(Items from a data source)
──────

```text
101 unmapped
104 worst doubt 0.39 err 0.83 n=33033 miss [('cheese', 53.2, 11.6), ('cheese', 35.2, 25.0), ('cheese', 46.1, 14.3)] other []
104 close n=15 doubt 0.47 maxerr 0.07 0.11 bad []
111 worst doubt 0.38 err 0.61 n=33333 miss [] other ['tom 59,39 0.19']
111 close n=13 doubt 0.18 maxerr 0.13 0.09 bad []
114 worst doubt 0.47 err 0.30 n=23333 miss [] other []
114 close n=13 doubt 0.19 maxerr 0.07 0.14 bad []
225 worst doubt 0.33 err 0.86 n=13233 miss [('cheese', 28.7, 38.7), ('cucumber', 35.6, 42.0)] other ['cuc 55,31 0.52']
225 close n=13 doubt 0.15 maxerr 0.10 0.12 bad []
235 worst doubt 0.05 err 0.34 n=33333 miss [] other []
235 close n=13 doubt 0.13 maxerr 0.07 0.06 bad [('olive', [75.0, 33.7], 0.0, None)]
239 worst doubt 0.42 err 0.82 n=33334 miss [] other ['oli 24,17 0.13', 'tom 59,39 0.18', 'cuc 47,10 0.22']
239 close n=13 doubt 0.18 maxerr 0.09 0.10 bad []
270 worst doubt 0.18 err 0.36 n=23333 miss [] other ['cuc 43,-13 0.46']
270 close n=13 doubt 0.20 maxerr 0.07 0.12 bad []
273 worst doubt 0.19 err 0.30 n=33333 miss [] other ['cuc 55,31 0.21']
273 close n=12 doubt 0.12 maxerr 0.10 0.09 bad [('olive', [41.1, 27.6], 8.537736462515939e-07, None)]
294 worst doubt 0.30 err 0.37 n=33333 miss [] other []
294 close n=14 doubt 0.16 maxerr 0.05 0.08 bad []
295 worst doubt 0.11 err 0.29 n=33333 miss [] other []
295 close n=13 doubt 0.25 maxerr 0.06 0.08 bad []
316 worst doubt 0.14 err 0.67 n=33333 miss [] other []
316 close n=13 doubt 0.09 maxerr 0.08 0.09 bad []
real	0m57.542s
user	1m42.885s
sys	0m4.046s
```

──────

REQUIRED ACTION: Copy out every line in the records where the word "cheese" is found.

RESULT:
104 worst doubt 0.39 err 0.83 n=33033 miss [('cheese', 53.2, 11.6), ('cheese', 35.2, 25.0), ('cheese', 46.1, 14.3)] other []
225 worst doubt 0.33 err 0.86 n=13233 miss [('cheese', 28.7, 38.7), ('cucumber', 35.6, 42.0)] other ['cuc 55,31 0.52']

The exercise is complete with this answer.